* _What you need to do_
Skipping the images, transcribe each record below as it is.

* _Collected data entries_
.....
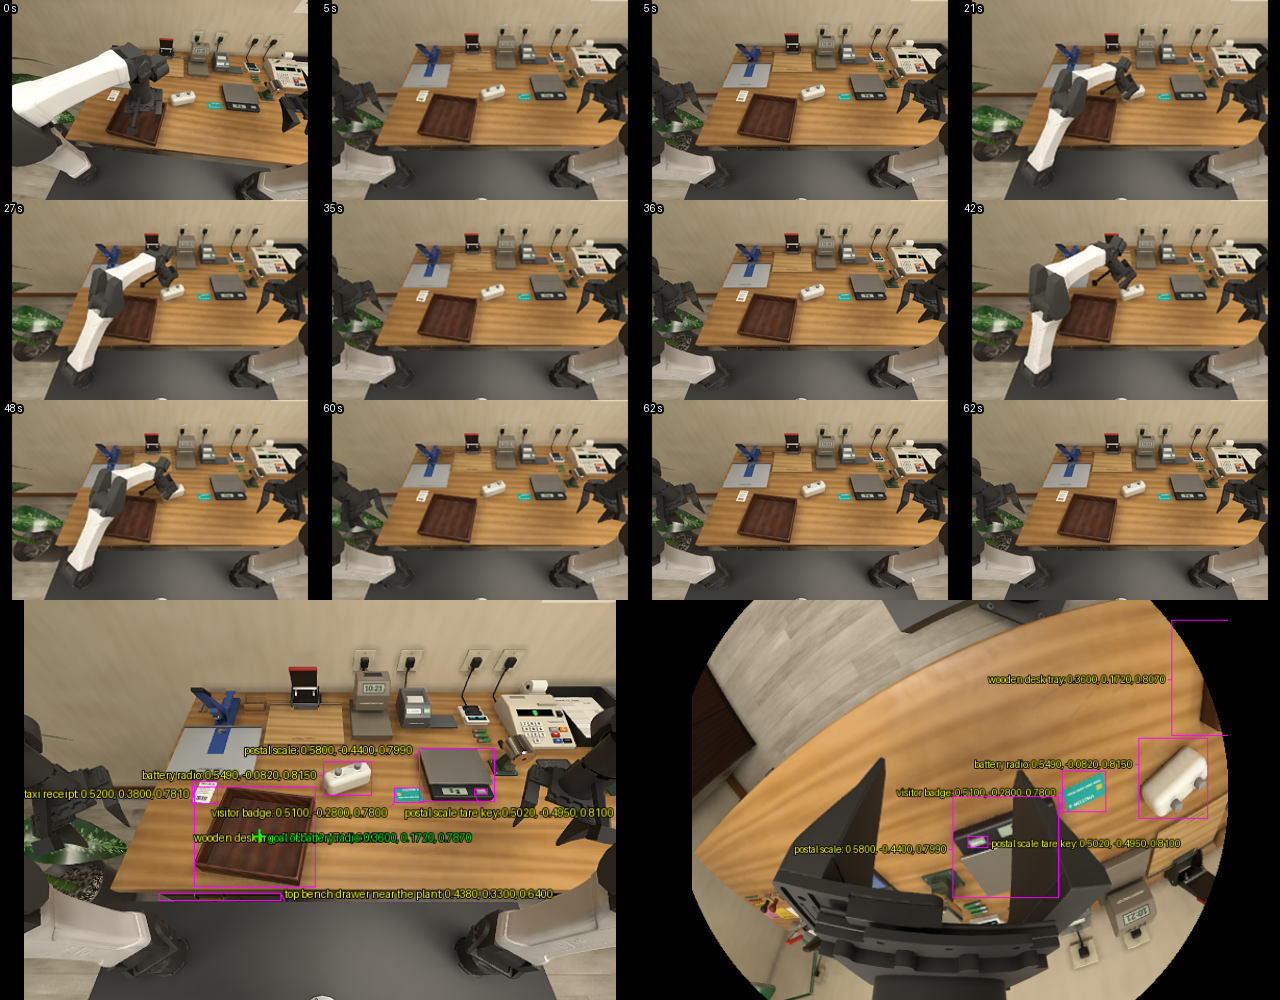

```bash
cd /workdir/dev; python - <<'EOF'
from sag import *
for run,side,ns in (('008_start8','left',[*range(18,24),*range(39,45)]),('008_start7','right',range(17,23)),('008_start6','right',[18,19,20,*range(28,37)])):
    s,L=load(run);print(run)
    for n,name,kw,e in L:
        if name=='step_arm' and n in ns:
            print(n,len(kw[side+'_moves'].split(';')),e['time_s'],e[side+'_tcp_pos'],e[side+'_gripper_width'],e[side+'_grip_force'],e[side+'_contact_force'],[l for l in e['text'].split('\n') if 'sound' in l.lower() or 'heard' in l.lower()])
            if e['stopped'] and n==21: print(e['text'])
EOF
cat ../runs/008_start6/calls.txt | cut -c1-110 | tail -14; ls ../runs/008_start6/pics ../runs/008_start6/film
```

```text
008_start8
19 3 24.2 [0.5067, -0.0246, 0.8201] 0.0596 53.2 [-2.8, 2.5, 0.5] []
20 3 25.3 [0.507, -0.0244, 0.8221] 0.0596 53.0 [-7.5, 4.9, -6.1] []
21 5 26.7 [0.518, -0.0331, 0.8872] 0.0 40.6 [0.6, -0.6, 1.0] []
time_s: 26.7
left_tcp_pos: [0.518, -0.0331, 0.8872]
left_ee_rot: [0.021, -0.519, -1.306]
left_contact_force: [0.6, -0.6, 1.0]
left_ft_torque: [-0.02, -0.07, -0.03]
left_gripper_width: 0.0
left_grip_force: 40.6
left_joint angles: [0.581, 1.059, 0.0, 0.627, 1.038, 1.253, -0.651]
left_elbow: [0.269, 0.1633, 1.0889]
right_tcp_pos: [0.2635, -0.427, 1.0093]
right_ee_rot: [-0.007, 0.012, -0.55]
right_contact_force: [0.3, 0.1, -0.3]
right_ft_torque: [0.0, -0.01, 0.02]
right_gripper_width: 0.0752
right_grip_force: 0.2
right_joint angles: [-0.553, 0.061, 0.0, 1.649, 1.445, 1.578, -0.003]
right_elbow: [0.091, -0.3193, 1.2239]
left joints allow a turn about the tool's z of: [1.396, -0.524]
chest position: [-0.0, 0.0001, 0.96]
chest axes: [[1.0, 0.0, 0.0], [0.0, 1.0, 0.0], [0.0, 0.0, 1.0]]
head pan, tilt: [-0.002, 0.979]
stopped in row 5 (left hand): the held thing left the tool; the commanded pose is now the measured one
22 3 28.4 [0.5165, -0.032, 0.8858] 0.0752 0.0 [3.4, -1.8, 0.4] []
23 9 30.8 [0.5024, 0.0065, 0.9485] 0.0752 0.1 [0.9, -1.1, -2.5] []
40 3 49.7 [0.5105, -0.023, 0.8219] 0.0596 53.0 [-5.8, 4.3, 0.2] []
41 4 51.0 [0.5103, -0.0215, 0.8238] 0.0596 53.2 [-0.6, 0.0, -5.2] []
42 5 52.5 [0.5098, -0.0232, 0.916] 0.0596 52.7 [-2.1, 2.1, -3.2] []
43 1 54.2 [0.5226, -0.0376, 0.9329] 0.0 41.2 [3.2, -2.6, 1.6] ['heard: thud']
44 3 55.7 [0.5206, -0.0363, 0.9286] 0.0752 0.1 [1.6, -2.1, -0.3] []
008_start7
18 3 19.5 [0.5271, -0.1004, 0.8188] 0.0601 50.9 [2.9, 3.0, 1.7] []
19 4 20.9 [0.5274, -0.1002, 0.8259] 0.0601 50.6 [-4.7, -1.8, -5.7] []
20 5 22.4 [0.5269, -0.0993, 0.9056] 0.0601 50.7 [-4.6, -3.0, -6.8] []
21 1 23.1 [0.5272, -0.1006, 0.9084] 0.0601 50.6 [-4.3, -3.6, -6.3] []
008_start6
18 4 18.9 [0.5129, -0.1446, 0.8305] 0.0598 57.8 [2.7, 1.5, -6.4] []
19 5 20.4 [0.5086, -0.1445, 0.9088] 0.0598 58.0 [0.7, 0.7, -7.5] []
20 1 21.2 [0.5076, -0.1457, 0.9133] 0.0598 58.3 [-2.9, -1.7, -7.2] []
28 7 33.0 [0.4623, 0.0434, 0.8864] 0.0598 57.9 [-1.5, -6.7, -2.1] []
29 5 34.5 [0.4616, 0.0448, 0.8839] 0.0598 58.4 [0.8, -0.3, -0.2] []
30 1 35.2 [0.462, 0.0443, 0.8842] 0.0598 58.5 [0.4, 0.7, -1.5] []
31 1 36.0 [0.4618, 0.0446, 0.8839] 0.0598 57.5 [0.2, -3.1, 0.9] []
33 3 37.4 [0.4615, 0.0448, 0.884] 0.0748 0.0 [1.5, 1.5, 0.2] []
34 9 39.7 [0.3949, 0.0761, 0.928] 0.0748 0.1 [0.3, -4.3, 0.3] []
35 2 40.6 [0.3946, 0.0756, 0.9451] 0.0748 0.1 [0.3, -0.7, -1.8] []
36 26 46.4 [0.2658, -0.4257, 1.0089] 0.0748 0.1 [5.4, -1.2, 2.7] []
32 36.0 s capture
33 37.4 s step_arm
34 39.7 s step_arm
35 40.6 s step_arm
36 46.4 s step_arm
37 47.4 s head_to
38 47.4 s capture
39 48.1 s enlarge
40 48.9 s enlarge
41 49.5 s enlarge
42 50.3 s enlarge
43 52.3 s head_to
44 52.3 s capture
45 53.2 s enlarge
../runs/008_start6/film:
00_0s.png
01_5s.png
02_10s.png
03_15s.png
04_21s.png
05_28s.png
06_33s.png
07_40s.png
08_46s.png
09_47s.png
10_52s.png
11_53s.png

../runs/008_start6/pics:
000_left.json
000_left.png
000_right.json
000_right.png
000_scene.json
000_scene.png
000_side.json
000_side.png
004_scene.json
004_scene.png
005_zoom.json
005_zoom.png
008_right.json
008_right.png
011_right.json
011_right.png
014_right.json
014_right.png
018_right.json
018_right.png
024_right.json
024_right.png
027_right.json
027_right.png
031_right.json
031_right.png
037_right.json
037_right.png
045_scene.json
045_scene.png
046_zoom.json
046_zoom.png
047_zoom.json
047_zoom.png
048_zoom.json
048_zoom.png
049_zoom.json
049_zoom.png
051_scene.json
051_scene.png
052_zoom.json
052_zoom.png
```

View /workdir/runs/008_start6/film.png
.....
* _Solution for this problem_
```bash
cd /workdir/dev; python - <<'EOF'
from sag import *
for run,side,ns in (('008_start8','left',[*range(18,24),*range(39,45)]),('008_start7','right',range(17,23)),('008_start6','right',[18,19,20,*range(28,37)])):
    s,L=load(run);print(run)
    for n,name,kw,e in L:
        if name=='step_arm' and n in ns:
            print(n,len(kw[side+'_moves'].split(';')),e['time_s'],e[side+'_tcp_pos'],e[side+'_gripper_width'],e[side+'_grip_force'],e[side+'_contact_force'],[l for l in e['text'].split('\n') if 'sound' in l.lower() or 'heard' in l.lower()])
            if e['stopped'] and n==21: print(e['text'])
EOF
cat ../runs/008_start6/calls.txt | cut -c1-110 | tail -14; ls ../runs/008_start6/pics ../runs/008_start6/film
```

```text
008_start8
19 3 24.2 [0.5067, -0.0246, 0.8201] 0.0596 53.2 [-2.8, 2.5, 0.5] []
20 3 25.3 [0.507, -0.0244, 0.8221] 0.0596 53.0 [-7.5, 4.9, -6.1] []
21 5 26.7 [0.518, -0.0331, 0.8872] 0.0 40.6 [0.6, -0.6, 1.0] []
time_s: 26.7
left_tcp_pos: [0.518, -0.0331, 0.8872]
left_ee_rot: [0.021, -0.519, -1.306]
left_contact_force: [0.6, -0.6, 1.0]
left_ft_torque: [-0.02, -0.07, -0.03]
left_gripper_width: 0.0
left_grip_force: 40.6
left_joint angles: [0.581, 1.059, 0.0, 0.627, 1.038, 1.253, -0.651]
left_elbow: [0.269, 0.1633, 1.0889]
right_tcp_pos: [0.2635, -0.427, 1.0093]
right_ee_rot: [-0.007, 0.012, -0.55]
right_contact_force: [0.3, 0.1, -0.3]
right_ft_torque: [0.0, -0.01, 0.02]
right_gripper_width: 0.0752
right_grip_force: 0.2
right_joint angles: [-0.553, 0.061, 0.0, 1.649, 1.445, 1.578, -0.003]
right_elbow: [0.091, -0.3193, 1.2239]
left joints allow a turn about the tool's z of: [1.396, -0.524]
chest position: [-0.0, 0.0001, 0.96]
chest axes: [[1.0, 0.0, 0.0], [0.0, 1.0, 0.0], [0.0, 0.0, 1.0]]
head pan, tilt: [-0.002, 0.979]
stopped in row 5 (left hand): the held thing left the tool; the commanded pose is now the measured one
22 3 28.4 [0.5165, -0.032, 0.8858] 0.0752 0.0 [3.4, -1.8, 0.4] []
23 9 30.8 [0.5024, 0.0065, 0.9485] 0.0752 0.1 [0.9, -1.1, -2.5] []
40 3 49.7 [0.5105, -0.023, 0.8219] 0.0596 53.0 [-5.8, 4.3, 0.2] []
41 4 51.0 [0.5103, -0.0215, 0.8238] 0.0596 53.2 [-0.6, 0.0, -5.2] []
42 5 52.5 [0.5098, -0.0232, 0.916] 0.0596 52.7 [-2.1, 2.1, -3.2] []
43 1 54.2 [0.5226, -0.0376, 0.9329] 0.0 41.2 [3.2, -2.6, 1.6] ['heard: thud']
44 3 55.7 [0.5206, -0.0363, 0.9286] 0.0752 0.1 [1.6, -2.1, -0.3] []
008_start7
18 3 19.5 [0.5271, -0.1004, 0.8188] 0.0601 50.9 [2.9, 3.0, 1.7] []
19 4 20.9 [0.5274, -0.1002, 0.8259] 0.0601 50.6 [-4.7, -1.8, -5.7] []
20 5 22.4 [0.5269, -0.0993, 0.9056] 0.0601 50.7 [-4.6, -3.0, -6.8] []
21 1 23.1 [0.5272, -0.1006, 0.9084] 0.0601 50.6 [-4.3, -3.6, -6.3] []
008_start6
18 4 18.9 [0.5129, -0.1446, 0.8305] 0.0598 57.8 [2.7, 1.5, -6.4] []
19 5 20.4 [0.5086, -0.1445, 0.9088] 0.0598 58.0 [0.7, 0.7, -7.5] []
20 1 21.2 [0.5076, -0.1457, 0.9133] 0.0598 58.3 [-2.9, -1.7, -7.2] []
28 7 33.0 [0.4623, 0.0434, 0.8864] 0.0598 57.9 [-1.5, -6.7, -2.1] []
29 5 34.5 [0.4616, 0.0448, 0.8839] 0.0598 58.4 [0.8, -0.3, -0.2] []
30 1 35.2 [0.462, 0.0443, 0.8842] 0.0598 58.5 [0.4, 0.7, -1.5] []
31 1 36.0 [0.4618, 0.0446, 0.8839] 0.0598 57.5 [0.2, -3.1, 0.9] []
33 3 37.4 [0.4615, 0.0448, 0.884] 0.0748 0.0 [1.5, 1.5, 0.2] []
34 9 39.7 [0.3949, 0.0761, 0.928] 0.0748 0.1 [0.3, -4.3, 0.3] []
35 2 40.6 [0.3946, 0.0756, 0.9451] 0.0748 0.1 [0.3, -0.7, -1.8] []
36 26 46.4 [0.2658, -0.4257, 1.0089] 0.0748 0.1 [5.4, -1.2, 2.7] []
32 36.0 s capture
33 37.4 s step_arm
34 39.7 s step_arm
35 40.6 s step_arm
36 46.4 s step_arm
37 47.4 s head_to
38 47.4 s capture
39 48.1 s enlarge
40 48.9 s enlarge
41 49.5 s enlarge
42 50.3 s enlarge
43 52.3 s head_to
44 52.3 s capture
45 53.2 s enlarge
../runs/008_start6/film:
00_0s.png
01_5s.png
02_10s.png
03_15s.png
04_21s.png
05_28s.png
06_33s.png
07_40s.png
08_46s.png
09_47s.png
10_52s.png
11_53s.png

../runs/008_start6/pics:
000_left.json
000_left.png
000_right.json
000_right.png
000_scene.json
000_scene.png
000_side.json
000_side.png
004_scene.json
004_scene.png
005_zoom.json
005_zoom.png
008_right.json
008_right.png
011_right.json
011_right.png
014_right.json
014_right.png
018_right.json
018_right.png
024_right.json
024_right.png
027_right.json
027_right.png
031_right.json
031_right.png
037_right.json
037_right.png
045_scene.json
045_scene.png
046_zoom.json
046_zoom.png
047_zoom.json
047_zoom.png
048_zoom.json
048_zoom.png
049_zoom.json
049_zoom.png
051_scene.json
051_scene.png
052_zoom.json
052_zoom.png
```

View /workdir/runs/008_start6/film.png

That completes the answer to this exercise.